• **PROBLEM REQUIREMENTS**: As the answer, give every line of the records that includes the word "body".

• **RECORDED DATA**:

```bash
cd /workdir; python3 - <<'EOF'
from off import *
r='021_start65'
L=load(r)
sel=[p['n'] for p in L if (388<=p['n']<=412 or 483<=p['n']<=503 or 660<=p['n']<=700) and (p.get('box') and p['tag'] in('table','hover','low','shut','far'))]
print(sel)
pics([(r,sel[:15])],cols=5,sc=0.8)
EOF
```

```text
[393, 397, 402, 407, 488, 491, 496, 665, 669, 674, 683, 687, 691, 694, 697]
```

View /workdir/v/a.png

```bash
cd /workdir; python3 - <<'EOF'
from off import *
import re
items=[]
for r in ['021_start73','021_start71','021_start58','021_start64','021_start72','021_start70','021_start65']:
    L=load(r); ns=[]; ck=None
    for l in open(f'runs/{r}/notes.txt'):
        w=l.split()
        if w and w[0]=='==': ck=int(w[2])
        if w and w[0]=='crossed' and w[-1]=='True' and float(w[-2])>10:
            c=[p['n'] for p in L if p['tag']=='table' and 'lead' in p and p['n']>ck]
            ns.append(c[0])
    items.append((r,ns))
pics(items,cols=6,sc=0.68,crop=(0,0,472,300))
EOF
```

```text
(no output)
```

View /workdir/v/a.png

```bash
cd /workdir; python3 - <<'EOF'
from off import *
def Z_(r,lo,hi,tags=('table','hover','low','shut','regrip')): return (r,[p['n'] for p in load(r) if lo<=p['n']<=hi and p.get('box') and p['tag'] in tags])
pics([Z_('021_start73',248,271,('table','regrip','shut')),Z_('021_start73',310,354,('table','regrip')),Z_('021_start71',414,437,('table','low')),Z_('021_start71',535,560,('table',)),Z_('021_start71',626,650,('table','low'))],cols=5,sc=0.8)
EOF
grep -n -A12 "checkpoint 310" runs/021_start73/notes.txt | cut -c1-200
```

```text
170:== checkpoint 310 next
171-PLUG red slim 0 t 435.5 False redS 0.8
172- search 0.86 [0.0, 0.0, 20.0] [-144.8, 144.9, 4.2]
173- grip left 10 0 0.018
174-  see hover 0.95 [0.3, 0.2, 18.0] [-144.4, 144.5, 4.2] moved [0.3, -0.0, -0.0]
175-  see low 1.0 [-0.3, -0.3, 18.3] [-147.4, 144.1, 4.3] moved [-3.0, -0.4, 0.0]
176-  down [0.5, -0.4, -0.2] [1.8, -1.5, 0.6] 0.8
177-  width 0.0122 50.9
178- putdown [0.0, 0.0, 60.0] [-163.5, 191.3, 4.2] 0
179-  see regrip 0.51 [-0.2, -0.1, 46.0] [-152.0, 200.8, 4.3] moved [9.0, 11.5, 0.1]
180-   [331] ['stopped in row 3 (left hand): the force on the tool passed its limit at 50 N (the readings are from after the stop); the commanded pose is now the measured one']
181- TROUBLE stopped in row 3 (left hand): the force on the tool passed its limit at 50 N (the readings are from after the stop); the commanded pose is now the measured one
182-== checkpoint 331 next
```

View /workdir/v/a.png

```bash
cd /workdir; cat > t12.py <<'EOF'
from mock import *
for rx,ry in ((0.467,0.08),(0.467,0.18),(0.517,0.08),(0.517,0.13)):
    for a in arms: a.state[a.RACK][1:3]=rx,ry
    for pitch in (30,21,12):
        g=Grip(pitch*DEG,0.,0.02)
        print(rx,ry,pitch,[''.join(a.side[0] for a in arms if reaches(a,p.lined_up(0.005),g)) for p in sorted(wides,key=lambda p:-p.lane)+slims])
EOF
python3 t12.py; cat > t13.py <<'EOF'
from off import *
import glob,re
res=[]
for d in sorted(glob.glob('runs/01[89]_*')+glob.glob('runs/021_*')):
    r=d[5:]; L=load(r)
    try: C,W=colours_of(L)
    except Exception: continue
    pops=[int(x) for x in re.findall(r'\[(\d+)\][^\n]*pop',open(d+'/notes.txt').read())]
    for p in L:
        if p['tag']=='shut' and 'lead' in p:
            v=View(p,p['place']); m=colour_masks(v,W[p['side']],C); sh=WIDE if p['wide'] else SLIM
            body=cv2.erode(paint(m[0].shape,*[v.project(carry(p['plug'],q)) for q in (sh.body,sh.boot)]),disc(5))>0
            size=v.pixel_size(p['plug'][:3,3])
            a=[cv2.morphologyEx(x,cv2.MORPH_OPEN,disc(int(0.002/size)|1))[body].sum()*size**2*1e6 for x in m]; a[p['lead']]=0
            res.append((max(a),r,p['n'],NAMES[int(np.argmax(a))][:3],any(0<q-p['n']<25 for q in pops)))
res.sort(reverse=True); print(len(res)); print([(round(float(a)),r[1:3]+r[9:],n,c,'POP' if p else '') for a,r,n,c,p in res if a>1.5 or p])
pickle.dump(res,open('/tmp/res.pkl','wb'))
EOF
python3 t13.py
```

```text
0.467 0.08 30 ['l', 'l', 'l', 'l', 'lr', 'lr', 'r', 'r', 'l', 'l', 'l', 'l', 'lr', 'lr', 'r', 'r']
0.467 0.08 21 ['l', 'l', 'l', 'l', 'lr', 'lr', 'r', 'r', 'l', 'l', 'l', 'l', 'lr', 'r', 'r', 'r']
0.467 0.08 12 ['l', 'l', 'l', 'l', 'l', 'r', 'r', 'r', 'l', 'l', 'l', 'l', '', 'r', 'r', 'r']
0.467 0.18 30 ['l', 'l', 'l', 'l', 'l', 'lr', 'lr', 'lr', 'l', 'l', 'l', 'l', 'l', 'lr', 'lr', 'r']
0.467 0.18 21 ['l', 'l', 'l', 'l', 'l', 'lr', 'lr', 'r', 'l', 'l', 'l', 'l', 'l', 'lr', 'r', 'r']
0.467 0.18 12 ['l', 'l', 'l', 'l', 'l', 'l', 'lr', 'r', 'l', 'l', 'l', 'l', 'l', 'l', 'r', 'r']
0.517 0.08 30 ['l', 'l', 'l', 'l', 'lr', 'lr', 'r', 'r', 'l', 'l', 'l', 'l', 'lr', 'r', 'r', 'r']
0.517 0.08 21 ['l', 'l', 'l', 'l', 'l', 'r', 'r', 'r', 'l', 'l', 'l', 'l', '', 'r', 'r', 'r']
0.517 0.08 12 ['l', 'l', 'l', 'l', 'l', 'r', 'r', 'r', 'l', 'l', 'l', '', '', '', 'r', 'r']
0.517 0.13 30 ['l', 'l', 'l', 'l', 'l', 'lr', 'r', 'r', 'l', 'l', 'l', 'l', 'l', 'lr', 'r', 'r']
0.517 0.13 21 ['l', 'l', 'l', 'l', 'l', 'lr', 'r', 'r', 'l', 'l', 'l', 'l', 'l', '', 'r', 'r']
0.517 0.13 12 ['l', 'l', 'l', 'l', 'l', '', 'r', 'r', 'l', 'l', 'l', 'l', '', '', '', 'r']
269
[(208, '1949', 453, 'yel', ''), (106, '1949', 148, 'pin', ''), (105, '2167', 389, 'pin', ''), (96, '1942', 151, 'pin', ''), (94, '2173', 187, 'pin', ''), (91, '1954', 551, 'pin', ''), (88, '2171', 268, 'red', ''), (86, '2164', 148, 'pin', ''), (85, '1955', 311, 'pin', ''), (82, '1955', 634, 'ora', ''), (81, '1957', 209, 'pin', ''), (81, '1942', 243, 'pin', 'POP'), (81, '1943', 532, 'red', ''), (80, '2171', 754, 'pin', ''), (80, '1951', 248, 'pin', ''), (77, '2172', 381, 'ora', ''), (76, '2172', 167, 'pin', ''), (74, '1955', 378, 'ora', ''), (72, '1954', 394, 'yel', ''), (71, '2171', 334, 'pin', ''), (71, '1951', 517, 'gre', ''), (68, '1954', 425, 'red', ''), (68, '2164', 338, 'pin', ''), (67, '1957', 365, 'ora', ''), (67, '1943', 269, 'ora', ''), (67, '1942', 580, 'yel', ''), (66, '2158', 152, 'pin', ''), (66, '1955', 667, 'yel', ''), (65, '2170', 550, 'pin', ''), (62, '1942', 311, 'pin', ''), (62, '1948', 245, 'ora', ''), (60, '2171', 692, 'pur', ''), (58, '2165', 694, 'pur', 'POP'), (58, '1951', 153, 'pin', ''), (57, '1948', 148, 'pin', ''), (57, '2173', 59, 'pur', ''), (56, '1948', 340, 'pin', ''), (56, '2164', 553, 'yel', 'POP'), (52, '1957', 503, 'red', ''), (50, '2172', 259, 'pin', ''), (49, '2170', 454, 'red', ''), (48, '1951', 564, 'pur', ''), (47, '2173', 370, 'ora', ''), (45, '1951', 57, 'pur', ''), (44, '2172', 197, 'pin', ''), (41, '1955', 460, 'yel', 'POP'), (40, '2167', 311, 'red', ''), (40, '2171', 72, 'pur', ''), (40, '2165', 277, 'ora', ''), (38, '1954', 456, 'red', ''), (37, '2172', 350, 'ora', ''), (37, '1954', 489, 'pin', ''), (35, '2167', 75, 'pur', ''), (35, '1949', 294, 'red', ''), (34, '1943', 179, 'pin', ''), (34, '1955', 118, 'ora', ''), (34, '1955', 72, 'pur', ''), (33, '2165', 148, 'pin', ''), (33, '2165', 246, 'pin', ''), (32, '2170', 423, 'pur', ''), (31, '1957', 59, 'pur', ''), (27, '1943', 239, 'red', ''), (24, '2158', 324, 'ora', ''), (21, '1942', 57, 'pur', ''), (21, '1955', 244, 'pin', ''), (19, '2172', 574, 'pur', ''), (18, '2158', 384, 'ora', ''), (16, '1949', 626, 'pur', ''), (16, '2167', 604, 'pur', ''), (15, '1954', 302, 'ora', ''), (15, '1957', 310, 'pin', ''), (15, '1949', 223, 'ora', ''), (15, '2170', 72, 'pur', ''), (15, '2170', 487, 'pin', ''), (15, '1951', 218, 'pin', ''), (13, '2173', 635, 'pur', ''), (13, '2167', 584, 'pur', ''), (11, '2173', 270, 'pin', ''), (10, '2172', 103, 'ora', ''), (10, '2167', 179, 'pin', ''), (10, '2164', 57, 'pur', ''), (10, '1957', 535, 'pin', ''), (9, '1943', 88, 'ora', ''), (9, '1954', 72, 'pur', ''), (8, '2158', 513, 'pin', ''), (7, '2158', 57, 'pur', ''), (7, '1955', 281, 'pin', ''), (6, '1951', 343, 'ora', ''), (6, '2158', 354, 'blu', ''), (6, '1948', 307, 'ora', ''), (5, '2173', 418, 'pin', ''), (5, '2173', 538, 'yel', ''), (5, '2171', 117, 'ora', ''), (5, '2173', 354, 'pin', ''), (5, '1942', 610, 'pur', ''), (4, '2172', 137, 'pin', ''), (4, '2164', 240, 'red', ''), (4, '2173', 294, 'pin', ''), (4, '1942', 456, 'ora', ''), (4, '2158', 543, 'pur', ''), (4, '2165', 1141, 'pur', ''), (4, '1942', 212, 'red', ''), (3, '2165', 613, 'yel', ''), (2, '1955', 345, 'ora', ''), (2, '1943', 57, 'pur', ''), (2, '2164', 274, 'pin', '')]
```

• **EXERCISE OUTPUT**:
            body=cv2.erode(paint(m[0].shape,*[v.project(carry(p['plug'],q)) for q in (sh.body,sh.boot)]),disc(5))>0
            a=[cv2.morphologyEx(x,cv2.MORPH_OPEN,disc(int(0.002/size)|1))[body].sum()*size**2*1e6 for x in m]; a[p['lead']]=0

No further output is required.